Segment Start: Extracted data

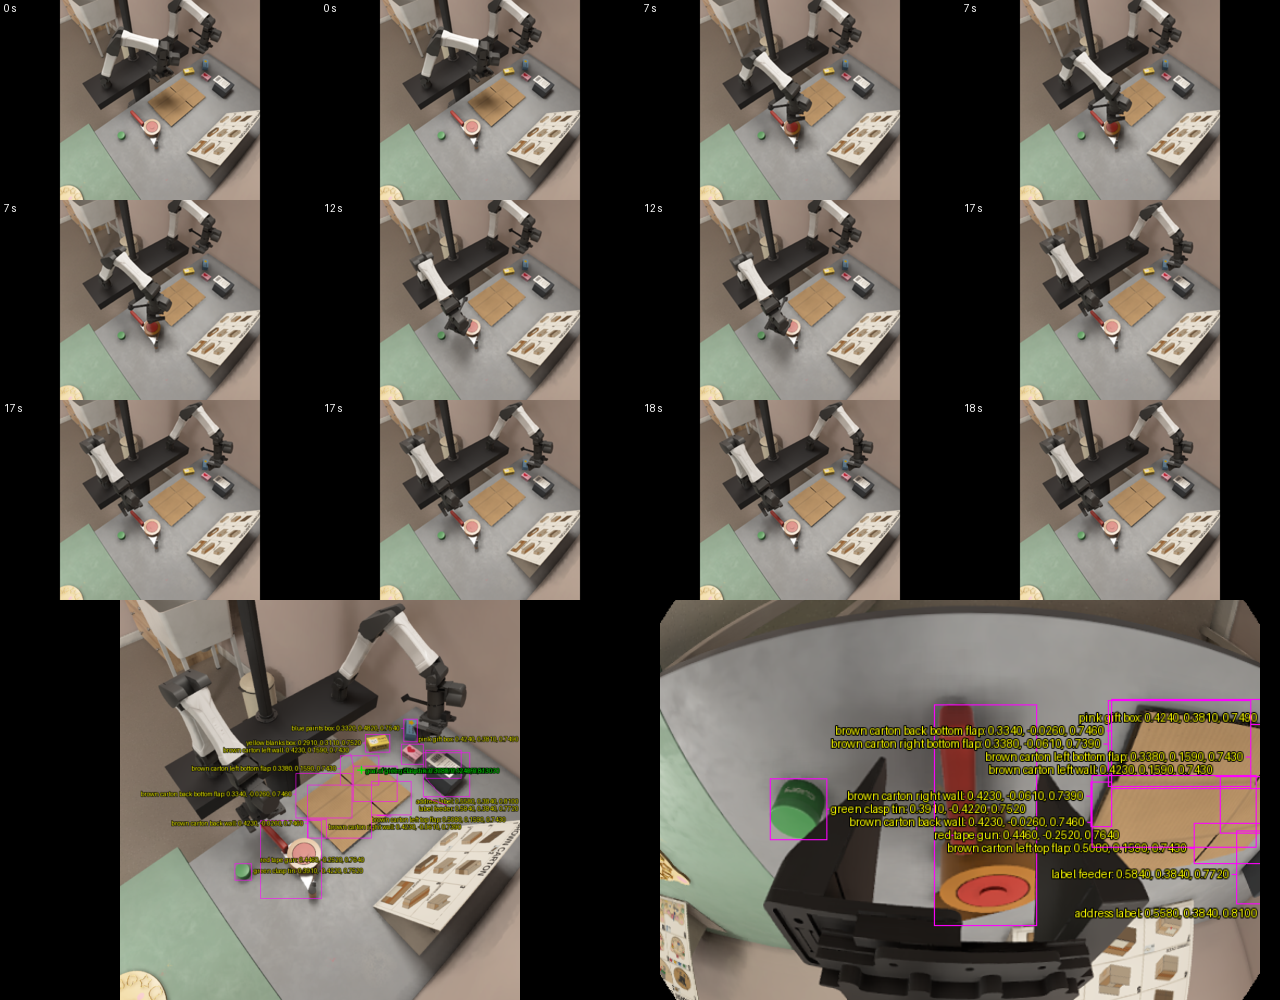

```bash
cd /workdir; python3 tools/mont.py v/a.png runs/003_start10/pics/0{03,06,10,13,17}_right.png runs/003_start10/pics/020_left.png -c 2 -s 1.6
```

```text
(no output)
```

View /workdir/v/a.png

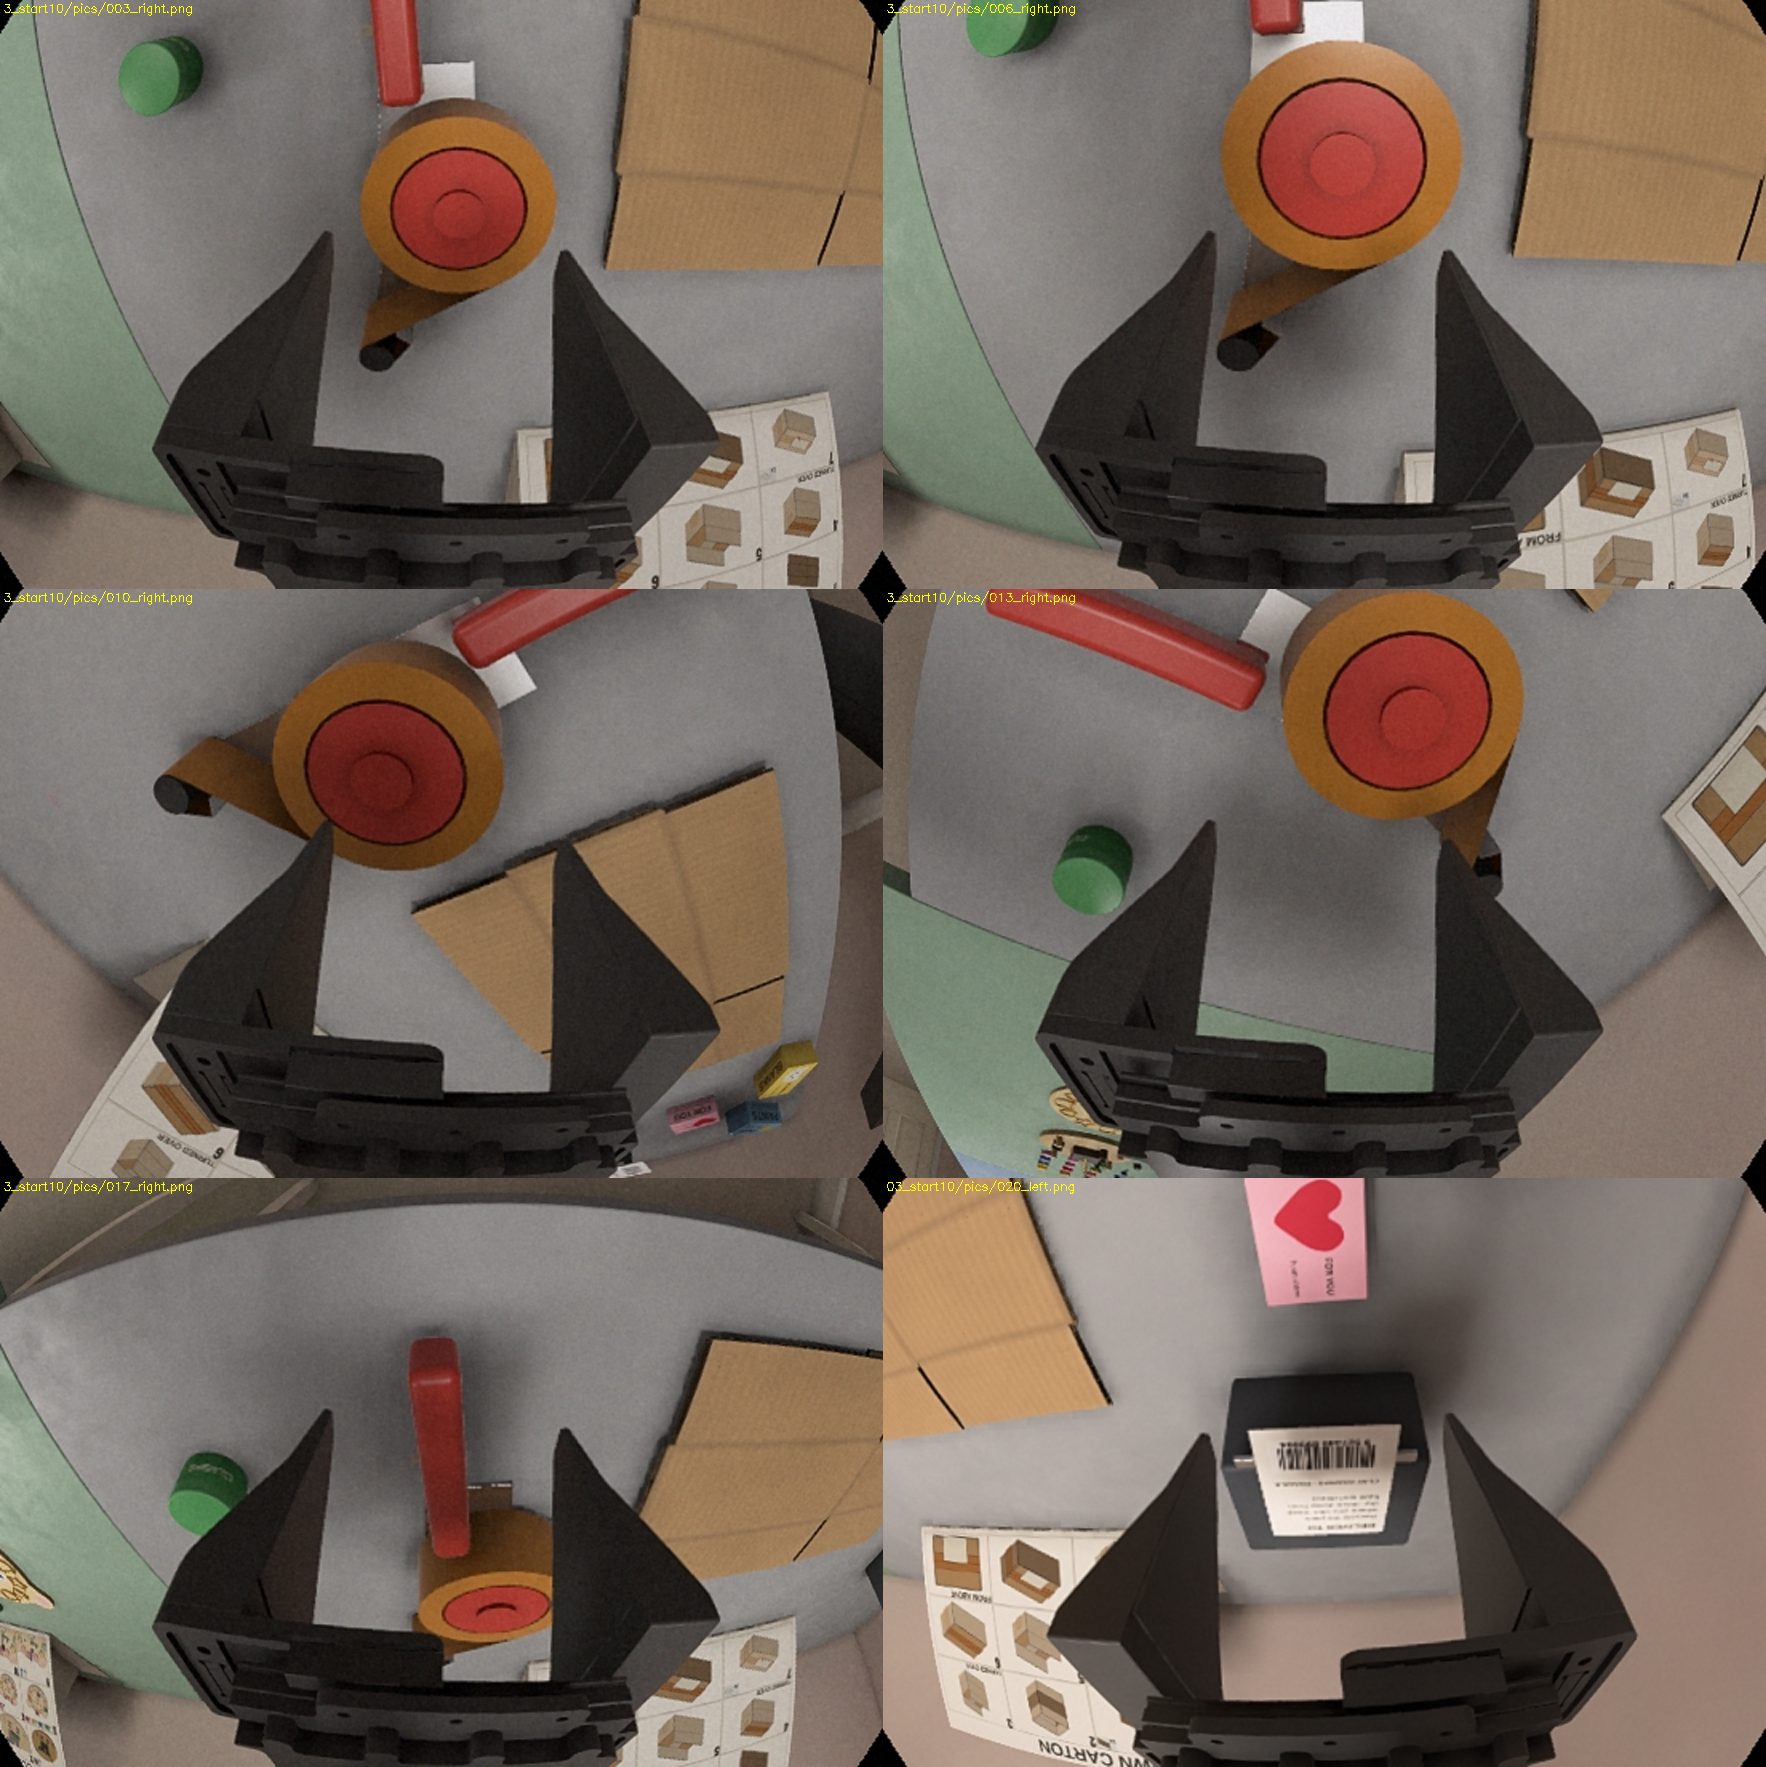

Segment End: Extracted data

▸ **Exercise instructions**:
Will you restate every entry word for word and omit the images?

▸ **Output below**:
```bash
cd /workdir; python3 tools/mont.py v/a.png runs/003_start10/pics/0{03,06,10,13,17}_right.png runs/003_start10/pics/020_left.png -c 2 -s 1.6
```

```text
(no output)
```

View /workdir/v/a.png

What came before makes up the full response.